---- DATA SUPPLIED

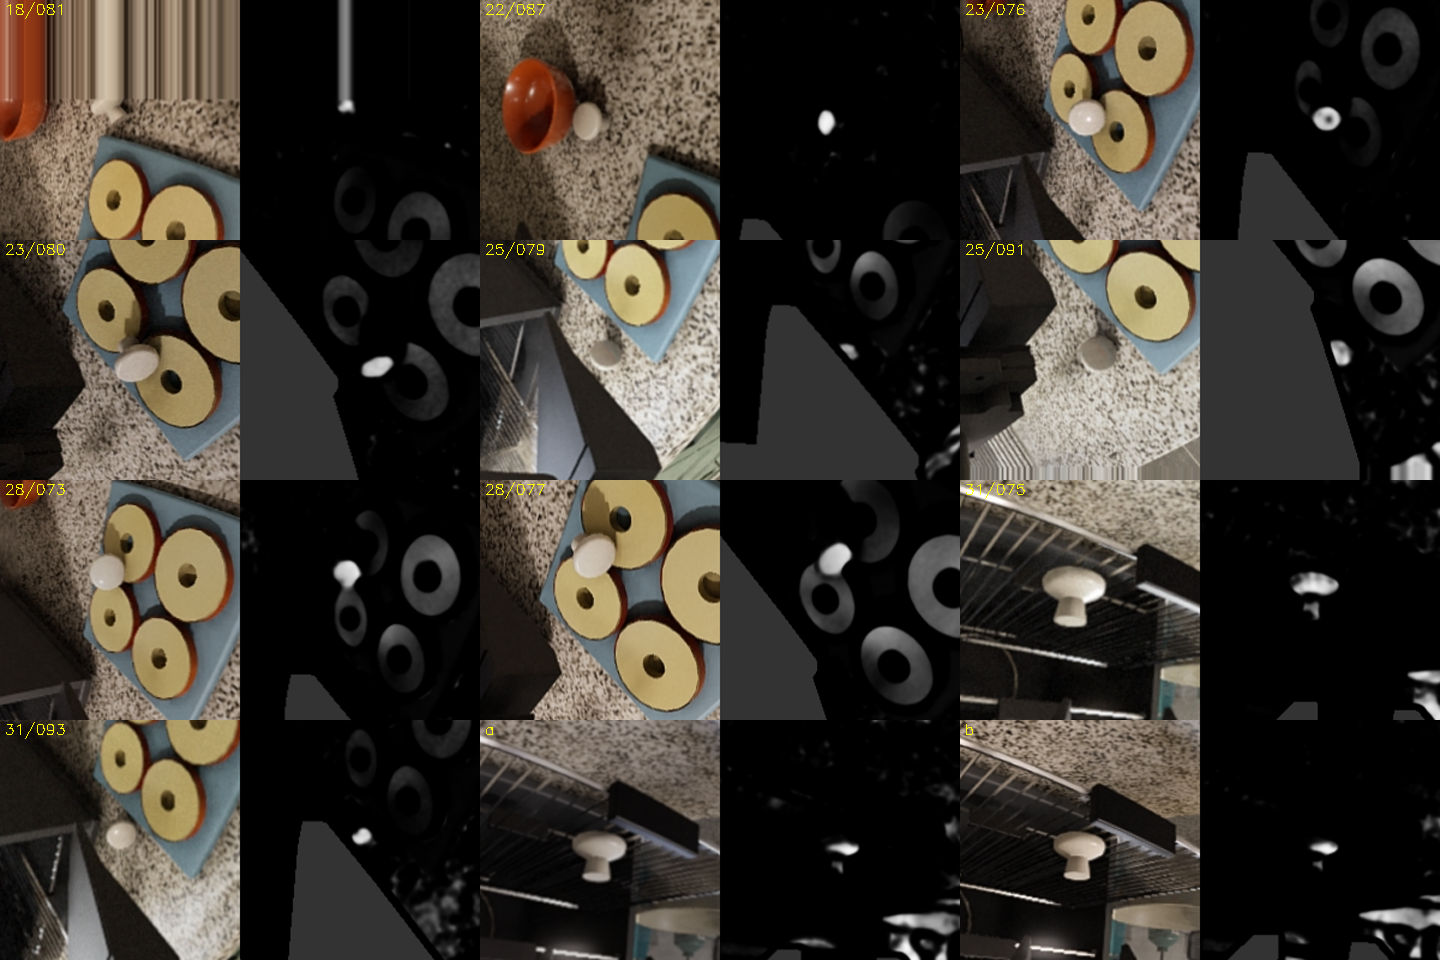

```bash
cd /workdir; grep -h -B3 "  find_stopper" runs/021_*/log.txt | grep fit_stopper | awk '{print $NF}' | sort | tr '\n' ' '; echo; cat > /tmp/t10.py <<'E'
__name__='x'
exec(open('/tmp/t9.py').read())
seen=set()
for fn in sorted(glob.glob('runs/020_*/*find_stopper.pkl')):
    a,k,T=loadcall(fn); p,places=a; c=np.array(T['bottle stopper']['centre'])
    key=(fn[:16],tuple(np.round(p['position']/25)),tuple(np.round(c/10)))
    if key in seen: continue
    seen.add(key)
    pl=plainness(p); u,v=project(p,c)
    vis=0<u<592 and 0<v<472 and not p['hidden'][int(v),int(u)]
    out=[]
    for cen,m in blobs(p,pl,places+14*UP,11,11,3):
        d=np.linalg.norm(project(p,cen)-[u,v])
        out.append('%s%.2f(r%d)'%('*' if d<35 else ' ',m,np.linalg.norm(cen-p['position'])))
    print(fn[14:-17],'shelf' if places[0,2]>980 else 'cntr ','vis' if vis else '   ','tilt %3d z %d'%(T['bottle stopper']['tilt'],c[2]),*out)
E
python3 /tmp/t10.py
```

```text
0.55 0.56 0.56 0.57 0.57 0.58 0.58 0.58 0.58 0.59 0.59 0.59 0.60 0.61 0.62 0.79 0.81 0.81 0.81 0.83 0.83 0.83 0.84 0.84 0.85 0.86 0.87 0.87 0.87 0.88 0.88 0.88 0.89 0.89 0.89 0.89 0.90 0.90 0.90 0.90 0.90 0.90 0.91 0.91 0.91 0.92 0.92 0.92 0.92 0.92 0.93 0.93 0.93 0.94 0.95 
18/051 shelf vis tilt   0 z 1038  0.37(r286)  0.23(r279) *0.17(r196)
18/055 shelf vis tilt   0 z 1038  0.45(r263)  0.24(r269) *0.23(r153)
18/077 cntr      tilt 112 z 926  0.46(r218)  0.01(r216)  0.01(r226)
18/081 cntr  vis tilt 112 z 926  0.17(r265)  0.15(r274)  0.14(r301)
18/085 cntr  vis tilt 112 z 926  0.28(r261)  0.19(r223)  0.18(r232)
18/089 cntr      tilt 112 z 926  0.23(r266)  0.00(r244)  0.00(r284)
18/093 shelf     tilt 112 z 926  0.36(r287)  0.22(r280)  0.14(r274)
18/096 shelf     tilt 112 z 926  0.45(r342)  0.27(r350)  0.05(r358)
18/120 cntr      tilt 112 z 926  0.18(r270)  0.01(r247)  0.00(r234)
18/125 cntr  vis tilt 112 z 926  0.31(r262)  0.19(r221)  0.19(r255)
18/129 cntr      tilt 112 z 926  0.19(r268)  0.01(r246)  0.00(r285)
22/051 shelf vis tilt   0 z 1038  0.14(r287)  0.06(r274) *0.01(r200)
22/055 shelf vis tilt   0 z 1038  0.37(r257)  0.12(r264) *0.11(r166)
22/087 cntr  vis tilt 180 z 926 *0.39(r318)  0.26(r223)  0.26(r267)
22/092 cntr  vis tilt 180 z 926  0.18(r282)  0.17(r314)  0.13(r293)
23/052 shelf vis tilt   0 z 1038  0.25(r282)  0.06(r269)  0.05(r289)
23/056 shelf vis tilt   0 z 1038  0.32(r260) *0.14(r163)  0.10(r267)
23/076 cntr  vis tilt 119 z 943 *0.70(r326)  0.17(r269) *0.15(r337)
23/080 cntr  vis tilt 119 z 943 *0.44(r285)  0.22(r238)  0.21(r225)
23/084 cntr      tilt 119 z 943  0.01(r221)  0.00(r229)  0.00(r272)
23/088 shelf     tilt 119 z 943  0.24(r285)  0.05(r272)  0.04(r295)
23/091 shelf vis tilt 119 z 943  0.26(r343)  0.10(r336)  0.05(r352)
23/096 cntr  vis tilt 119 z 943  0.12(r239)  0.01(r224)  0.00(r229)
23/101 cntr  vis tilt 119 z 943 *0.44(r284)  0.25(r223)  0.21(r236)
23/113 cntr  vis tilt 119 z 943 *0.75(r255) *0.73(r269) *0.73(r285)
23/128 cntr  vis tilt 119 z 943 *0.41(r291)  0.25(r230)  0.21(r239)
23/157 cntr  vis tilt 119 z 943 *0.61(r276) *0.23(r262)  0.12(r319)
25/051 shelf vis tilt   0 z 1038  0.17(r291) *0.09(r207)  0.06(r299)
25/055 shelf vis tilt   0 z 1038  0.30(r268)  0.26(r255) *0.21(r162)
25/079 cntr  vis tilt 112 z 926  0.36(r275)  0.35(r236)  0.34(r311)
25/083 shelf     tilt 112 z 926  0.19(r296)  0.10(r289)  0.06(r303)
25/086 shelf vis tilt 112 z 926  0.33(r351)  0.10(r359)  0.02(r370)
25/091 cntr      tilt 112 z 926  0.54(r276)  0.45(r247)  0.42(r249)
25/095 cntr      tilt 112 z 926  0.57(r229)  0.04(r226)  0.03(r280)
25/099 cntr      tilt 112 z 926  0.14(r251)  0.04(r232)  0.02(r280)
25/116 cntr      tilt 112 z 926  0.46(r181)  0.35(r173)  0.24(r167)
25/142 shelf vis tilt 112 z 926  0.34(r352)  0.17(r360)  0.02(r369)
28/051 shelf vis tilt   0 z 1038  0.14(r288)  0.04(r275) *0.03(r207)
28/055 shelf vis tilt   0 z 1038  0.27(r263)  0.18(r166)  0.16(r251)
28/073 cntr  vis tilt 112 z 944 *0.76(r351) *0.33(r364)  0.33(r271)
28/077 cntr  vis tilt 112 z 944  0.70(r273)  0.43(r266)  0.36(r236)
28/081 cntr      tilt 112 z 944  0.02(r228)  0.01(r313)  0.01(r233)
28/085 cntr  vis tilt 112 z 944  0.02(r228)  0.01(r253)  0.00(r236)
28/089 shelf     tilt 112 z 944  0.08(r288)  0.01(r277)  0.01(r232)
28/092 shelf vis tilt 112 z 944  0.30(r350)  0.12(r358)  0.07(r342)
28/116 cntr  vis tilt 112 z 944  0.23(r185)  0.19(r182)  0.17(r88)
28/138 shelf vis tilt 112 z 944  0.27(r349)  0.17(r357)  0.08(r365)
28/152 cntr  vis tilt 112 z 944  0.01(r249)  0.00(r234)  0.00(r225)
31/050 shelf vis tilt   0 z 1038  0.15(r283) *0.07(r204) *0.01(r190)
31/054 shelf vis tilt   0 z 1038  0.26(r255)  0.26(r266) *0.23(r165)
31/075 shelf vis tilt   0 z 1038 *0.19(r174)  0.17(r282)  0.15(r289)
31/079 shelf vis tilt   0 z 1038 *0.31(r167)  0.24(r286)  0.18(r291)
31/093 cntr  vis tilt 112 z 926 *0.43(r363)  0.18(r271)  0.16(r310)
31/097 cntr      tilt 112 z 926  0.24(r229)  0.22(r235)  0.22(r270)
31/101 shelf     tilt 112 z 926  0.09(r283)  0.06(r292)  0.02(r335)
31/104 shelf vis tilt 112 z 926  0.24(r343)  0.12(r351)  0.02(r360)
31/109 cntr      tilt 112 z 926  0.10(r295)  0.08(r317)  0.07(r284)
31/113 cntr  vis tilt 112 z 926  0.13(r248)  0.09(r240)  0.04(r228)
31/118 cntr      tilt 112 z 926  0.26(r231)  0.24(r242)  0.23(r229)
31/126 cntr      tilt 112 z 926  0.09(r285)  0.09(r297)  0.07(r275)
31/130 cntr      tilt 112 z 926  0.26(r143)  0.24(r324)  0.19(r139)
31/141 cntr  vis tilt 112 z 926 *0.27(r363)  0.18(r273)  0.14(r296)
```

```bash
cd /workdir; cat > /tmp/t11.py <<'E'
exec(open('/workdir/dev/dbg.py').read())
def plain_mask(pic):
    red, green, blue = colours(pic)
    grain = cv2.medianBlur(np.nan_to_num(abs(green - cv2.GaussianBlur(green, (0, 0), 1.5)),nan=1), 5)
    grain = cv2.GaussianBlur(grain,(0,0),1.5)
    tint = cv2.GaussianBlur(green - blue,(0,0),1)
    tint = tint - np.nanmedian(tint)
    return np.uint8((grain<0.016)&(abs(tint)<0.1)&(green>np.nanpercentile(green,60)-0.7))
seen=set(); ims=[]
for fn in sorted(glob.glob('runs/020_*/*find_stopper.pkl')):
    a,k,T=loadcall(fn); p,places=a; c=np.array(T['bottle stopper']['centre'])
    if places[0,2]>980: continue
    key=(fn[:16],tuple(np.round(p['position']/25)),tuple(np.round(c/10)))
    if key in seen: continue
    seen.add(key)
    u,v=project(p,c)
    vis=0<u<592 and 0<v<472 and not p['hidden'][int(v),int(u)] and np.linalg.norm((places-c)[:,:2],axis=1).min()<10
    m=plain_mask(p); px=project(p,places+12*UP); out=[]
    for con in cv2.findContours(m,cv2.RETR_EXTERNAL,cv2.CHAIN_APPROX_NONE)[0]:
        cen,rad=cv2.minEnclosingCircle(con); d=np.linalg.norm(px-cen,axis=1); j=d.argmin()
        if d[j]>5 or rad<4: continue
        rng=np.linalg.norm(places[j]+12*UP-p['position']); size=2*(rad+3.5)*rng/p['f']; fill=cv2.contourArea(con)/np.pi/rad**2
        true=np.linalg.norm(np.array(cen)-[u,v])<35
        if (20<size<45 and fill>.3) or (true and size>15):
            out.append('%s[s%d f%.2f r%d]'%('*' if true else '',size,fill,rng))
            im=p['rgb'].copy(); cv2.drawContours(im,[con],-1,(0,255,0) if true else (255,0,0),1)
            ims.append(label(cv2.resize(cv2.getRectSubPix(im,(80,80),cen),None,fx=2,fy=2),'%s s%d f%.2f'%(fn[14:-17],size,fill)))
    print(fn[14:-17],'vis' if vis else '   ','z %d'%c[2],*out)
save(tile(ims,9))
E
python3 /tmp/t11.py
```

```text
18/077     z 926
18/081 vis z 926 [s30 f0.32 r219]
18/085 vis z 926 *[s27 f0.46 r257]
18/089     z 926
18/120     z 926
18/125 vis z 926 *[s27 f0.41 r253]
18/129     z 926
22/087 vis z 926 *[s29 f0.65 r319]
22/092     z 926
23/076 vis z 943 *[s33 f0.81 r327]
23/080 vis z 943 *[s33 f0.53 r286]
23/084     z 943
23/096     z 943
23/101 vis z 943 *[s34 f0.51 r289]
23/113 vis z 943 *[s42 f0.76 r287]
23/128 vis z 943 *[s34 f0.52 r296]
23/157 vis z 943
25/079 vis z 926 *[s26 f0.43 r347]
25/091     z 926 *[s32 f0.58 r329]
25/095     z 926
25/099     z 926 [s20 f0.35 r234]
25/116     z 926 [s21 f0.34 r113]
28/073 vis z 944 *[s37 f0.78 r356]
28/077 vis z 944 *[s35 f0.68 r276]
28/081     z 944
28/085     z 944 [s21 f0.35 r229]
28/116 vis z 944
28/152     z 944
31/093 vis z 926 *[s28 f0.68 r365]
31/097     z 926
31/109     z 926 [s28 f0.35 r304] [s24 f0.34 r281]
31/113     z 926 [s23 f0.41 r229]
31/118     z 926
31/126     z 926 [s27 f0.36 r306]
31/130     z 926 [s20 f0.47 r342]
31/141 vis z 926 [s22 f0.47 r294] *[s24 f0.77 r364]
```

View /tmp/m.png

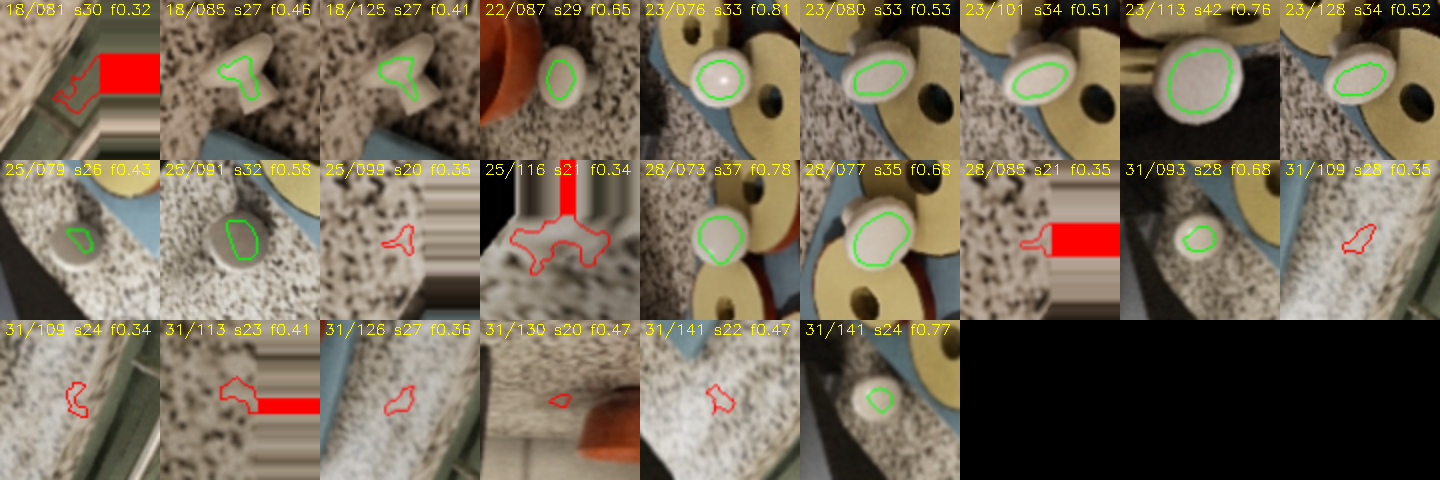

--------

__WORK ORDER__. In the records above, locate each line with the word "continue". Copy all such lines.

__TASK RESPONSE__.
    if key in seen: continue
    if places[0,2]>980: continue
    if key in seen: continue
        if d[j]>5 or rad<4: continue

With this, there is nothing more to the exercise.